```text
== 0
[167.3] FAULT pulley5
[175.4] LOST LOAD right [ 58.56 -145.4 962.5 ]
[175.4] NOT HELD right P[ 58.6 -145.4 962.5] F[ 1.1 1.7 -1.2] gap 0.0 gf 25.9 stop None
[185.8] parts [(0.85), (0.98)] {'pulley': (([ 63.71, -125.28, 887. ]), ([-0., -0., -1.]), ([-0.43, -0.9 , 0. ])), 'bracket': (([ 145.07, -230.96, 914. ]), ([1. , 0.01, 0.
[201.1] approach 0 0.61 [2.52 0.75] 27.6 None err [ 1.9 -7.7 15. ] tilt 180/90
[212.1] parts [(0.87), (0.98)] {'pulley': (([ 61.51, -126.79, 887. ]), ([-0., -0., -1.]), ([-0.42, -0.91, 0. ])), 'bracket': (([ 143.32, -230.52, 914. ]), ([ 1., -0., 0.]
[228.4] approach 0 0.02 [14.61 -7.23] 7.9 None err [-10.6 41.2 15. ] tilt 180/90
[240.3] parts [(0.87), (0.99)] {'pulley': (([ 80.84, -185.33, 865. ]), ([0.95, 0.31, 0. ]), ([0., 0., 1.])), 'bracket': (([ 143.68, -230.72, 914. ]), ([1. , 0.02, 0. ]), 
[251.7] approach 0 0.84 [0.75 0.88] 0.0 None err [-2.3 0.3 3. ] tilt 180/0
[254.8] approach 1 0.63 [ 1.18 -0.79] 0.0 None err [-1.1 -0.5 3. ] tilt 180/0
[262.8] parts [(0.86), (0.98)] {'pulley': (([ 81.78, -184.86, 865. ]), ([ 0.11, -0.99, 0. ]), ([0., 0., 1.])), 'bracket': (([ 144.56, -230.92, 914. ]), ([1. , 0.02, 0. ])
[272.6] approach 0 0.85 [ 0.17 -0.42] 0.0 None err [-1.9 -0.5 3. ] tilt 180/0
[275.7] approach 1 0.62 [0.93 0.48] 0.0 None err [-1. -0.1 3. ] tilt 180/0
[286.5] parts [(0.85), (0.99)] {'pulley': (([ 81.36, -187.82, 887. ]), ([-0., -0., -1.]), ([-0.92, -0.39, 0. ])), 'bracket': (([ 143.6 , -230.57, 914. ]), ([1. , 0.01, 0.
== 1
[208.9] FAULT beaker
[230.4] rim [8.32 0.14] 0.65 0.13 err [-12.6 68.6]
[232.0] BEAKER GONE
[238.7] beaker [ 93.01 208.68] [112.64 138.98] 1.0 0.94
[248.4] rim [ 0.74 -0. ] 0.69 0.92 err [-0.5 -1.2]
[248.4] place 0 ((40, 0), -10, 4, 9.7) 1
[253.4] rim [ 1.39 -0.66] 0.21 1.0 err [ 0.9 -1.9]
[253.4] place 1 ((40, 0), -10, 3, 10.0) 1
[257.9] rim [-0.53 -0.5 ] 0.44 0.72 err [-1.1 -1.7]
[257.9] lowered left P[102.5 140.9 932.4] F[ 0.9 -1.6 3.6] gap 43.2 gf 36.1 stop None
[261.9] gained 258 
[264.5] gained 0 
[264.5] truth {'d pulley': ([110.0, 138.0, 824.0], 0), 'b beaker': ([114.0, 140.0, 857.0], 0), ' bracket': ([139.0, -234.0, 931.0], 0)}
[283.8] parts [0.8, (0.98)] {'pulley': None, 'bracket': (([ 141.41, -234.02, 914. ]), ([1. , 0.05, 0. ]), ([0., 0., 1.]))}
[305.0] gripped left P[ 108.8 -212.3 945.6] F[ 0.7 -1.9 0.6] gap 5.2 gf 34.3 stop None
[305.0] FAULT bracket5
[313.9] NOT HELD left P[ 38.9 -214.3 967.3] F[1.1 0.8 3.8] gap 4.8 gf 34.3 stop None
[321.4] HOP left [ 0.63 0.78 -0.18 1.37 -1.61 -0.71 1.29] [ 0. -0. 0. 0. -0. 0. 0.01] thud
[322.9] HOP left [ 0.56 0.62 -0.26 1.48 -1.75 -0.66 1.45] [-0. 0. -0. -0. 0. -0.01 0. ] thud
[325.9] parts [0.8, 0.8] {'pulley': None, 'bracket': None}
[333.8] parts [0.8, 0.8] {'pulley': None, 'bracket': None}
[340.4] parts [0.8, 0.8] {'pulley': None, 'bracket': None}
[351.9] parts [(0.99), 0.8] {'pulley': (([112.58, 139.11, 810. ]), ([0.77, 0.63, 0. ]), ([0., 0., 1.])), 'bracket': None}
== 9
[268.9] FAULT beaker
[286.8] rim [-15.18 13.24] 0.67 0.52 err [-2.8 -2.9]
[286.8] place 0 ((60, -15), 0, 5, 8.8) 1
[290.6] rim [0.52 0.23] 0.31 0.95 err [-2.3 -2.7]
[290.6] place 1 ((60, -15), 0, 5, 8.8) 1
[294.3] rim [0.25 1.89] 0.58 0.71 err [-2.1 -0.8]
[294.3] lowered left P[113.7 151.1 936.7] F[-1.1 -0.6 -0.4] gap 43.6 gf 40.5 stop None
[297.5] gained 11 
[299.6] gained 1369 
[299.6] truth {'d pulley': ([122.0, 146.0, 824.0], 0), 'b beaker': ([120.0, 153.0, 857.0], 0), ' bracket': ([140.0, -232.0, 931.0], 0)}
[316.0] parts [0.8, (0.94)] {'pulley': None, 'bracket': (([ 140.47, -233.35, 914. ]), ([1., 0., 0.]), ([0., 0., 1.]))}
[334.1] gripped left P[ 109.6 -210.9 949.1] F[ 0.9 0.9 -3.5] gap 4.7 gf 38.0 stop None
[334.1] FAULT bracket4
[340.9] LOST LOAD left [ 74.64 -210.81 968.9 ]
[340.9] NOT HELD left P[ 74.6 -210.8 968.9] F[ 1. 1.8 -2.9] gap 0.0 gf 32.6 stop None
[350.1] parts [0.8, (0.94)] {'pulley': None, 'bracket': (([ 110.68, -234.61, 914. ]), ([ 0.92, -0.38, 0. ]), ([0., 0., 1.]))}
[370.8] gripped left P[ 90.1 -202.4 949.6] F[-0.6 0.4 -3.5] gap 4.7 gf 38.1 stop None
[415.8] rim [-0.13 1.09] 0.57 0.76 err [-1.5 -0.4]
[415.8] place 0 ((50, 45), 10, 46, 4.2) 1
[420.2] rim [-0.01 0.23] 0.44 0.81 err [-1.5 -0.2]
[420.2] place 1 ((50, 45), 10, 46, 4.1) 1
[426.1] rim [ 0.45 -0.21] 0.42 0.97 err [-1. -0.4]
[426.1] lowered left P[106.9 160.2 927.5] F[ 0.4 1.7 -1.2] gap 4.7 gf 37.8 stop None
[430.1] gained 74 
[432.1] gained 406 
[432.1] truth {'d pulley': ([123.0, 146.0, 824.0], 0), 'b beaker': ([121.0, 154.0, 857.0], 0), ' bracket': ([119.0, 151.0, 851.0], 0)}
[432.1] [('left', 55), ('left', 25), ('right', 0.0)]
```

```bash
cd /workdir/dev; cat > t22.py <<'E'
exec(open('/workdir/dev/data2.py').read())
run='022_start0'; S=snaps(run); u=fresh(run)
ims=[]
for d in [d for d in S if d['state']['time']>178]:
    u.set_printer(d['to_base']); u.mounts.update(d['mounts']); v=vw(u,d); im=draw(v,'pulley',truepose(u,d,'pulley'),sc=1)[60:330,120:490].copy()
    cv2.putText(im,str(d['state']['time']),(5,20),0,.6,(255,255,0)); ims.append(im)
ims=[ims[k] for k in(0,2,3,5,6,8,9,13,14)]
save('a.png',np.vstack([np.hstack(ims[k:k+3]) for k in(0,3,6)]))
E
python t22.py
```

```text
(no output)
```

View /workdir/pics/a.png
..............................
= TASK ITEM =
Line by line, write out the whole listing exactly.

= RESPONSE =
```text
== 0
[167.3] FAULT pulley5
[175.4] LOST LOAD right [ 58.56 -145.4 962.5 ]
[175.4] NOT HELD right P[ 58.6 -145.4 962.5] F[ 1.1 1.7 -1.2] gap 0.0 gf 25.9 stop None
[185.8] parts [(0.85), (0.98)] {'pulley': (([ 63.71, -125.28, 887. ]), ([-0., -0., -1.]), ([-0.43, -0.9 , 0. ])), 'bracket': (([ 145.07, -230.96, 914. ]), ([1. , 0.01, 0.
[201.1] approach 0 0.61 [2.52 0.75] 27.6 None err [ 1.9 -7.7 15. ] tilt 180/90
[212.1] parts [(0.87), (0.98)] {'pulley': (([ 61.51, -126.79, 887. ]), ([-0., -0., -1.]), ([-0.42, -0.91, 0. ])), 'bracket': (([ 143.32, -230.52, 914. ]), ([ 1., -0., 0.]
[228.4] approach 0 0.02 [14.61 -7.23] 7.9 None err [-10.6 41.2 15. ] tilt 180/90
[240.3] parts [(0.87), (0.99)] {'pulley': (([ 80.84, -185.33, 865. ]), ([0.95, 0.31, 0. ]), ([0., 0., 1.])), 'bracket': (([ 143.68, -230.72, 914. ]), ([1. , 0.02, 0. ]), 
[251.7] approach 0 0.84 [0.75 0.88] 0.0 None err [-2.3 0.3 3. ] tilt 180/0
[254.8] approach 1 0.63 [ 1.18 -0.79] 0.0 None err [-1.1 -0.5 3. ] tilt 180/0
[262.8] parts [(0.86), (0.98)] {'pulley': (([ 81.78, -184.86, 865. ]), ([ 0.11, -0.99, 0. ]), ([0., 0., 1.])), 'bracket': (([ 144.56, -230.92, 914. ]), ([1. , 0.02, 0. ])
[272.6] approach 0 0.85 [ 0.17 -0.42] 0.0 None err [-1.9 -0.5 3. ] tilt 180/0
[275.7] approach 1 0.62 [0.93 0.48] 0.0 None err [-1. -0.1 3. ] tilt 180/0
[286.5] parts [(0.85), (0.99)] {'pulley': (([ 81.36, -187.82, 887. ]), ([-0., -0., -1.]), ([-0.92, -0.39, 0. ])), 'bracket': (([ 143.6 , -230.57, 914. ]), ([1. , 0.01, 0.
== 1
[208.9] FAULT beaker
[230.4] rim [8.32 0.14] 0.65 0.13 err [-12.6 68.6]
[232.0] BEAKER GONE
[238.7] beaker [ 93.01 208.68] [112.64 138.98] 1.0 0.94
[248.4] rim [ 0.74 -0. ] 0.69 0.92 err [-0.5 -1.2]
[248.4] place 0 ((40, 0), -10, 4, 9.7) 1
[253.4] rim [ 1.39 -0.66] 0.21 1.0 err [ 0.9 -1.9]
[253.4] place 1 ((40, 0), -10, 3, 10.0) 1
[257.9] rim [-0.53 -0.5 ] 0.44 0.72 err [-1.1 -1.7]
[257.9] lowered left P[102.5 140.9 932.4] F[ 0.9 -1.6 3.6] gap 43.2 gf 36.1 stop None
[261.9] gained 258 
[264.5] gained 0 
[264.5] truth {'d pulley': ([110.0, 138.0, 824.0], 0), 'b beaker': ([114.0, 140.0, 857.0], 0), ' bracket': ([139.0, -234.0, 931.0], 0)}
[283.8] parts [0.8, (0.98)] {'pulley': None, 'bracket': (([ 141.41, -234.02, 914. ]), ([1. , 0.05, 0. ]), ([0., 0., 1.]))}
[305.0] gripped left P[ 108.8 -212.3 945.6] F[ 0.7 -1.9 0.6] gap 5.2 gf 34.3 stop None
[305.0] FAULT bracket5
[313.9] NOT HELD left P[ 38.9 -214.3 967.3] F[1.1 0.8 3.8] gap 4.8 gf 34.3 stop None
[321.4] HOP left [ 0.63 0.78 -0.18 1.37 -1.61 -0.71 1.29] [ 0. -0. 0. 0. -0. 0. 0.01] thud
[322.9] HOP left [ 0.56 0.62 -0.26 1.48 -1.75 -0.66 1.45] [-0. 0. -0. -0. 0. -0.01 0. ] thud
[325.9] parts [0.8, 0.8] {'pulley': None, 'bracket': None}
[333.8] parts [0.8, 0.8] {'pulley': None, 'bracket': None}
[340.4] parts [0.8, 0.8] {'pulley': None, 'bracket': None}
[351.9] parts [(0.99), 0.8] {'pulley': (([112.58, 139.11, 810. ]), ([0.77, 0.63, 0. ]), ([0., 0., 1.])), 'bracket': None}
== 9
[268.9] FAULT beaker
[286.8] rim [-15.18 13.24] 0.67 0.52 err [-2.8 -2.9]
[286.8] place 0 ((60, -15), 0, 5, 8.8) 1
[290.6] rim [0.52 0.23] 0.31 0.95 err [-2.3 -2.7]
[290.6] place 1 ((60, -15), 0, 5, 8.8) 1
[294.3] rim [0.25 1.89] 0.58 0.71 err [-2.1 -0.8]
[294.3] lowered left P[113.7 151.1 936.7] F[-1.1 -0.6 -0.4] gap 43.6 gf 40.5 stop None
[297.5] gained 11 
[299.6] gained 1369 
[299.6] truth {'d pulley': ([122.0, 146.0, 824.0], 0), 'b beaker': ([120.0, 153.0, 857.0], 0), ' bracket': ([140.0, -232.0, 931.0], 0)}
[316.0] parts [0.8, (0.94)] {'pulley': None, 'bracket': (([ 140.47, -233.35, 914. ]), ([1., 0., 0.]), ([0., 0., 1.]))}
[334.1] gripped left P[ 109.6 -210.9 949.1] F[ 0.9 0.9 -3.5] gap 4.7 gf 38.0 stop None
[334.1] FAULT bracket4
[340.9] LOST LOAD left [ 74.64 -210.81 968.9 ]
[340.9] NOT HELD left P[ 74.6 -210.8 968.9] F[ 1. 1.8 -2.9] gap 0.0 gf 32.6 stop None
[350.1] parts [0.8, (0.94)] {'pulley': None, 'bracket': (([ 110.68, -234.61, 914. ]), ([ 0.92, -0.38, 0. ]), ([0., 0., 1.]))}
[370.8] gripped left P[ 90.1 -202.4 949.6] F[-0.6 0.4 -3.5] gap 4.7 gf 38.1 stop None
[415.8] rim [-0.13 1.09] 0.57 0.76 err [-1.5 -0.4]
[415.8] place 0 ((50, 45), 10, 46, 4.2) 1
[420.2] rim [-0.01 0.23] 0.44 0.81 err [-1.5 -0.2]
[420.2] place 1 ((50, 45), 10, 46, 4.1) 1
[426.1] rim [ 0.45 -0.21] 0.42 0.97 err [-1. -0.4]
[426.1] lowered left P[106.9 160.2 927.5] F[ 0.4 1.7 -1.2] gap 4.7 gf 37.8 stop None
[430.1] gained 74 
[432.1] gained 406 
[432.1] truth {'d pulley': ([123.0, 146.0, 824.0], 0), 'b beaker': ([121.0, 154.0, 857.0], 0), ' bracket': ([119.0, 151.0, 851.0], 0)}
[432.1] [('left', 55), ('left', 25), ('right', 0.0)]
```

```bash
cd /workdir/dev; cat > t22.py <<'E'
exec(open('/workdir/dev/data2.py').read())
run='022_start0'; S=snaps(run); u=fresh(run)
ims=[]
for d in [d for d in S if d['state']['time']>178]:
    u.set_printer(d['to_base']); u.mounts.update(d['mounts']); v=vw(u,d); im=draw(v,'pulley',truepose(u,d,'pulley'),sc=1)[60:330,120:490].copy()
    cv2.putText(im,str(d['state']['time']),(5,20),0,.6,(255,255,0)); ims.append(im)
ims=[ims[k] for k in(0,2,3,5,6,8,9,13,14)]
save('a.png',np.vstack([np.hstack(ims[k:k+3]) for k in(0,3,6)]))
E
python t22.py
```

```text
(no output)
```

View /workdir/pics/a.png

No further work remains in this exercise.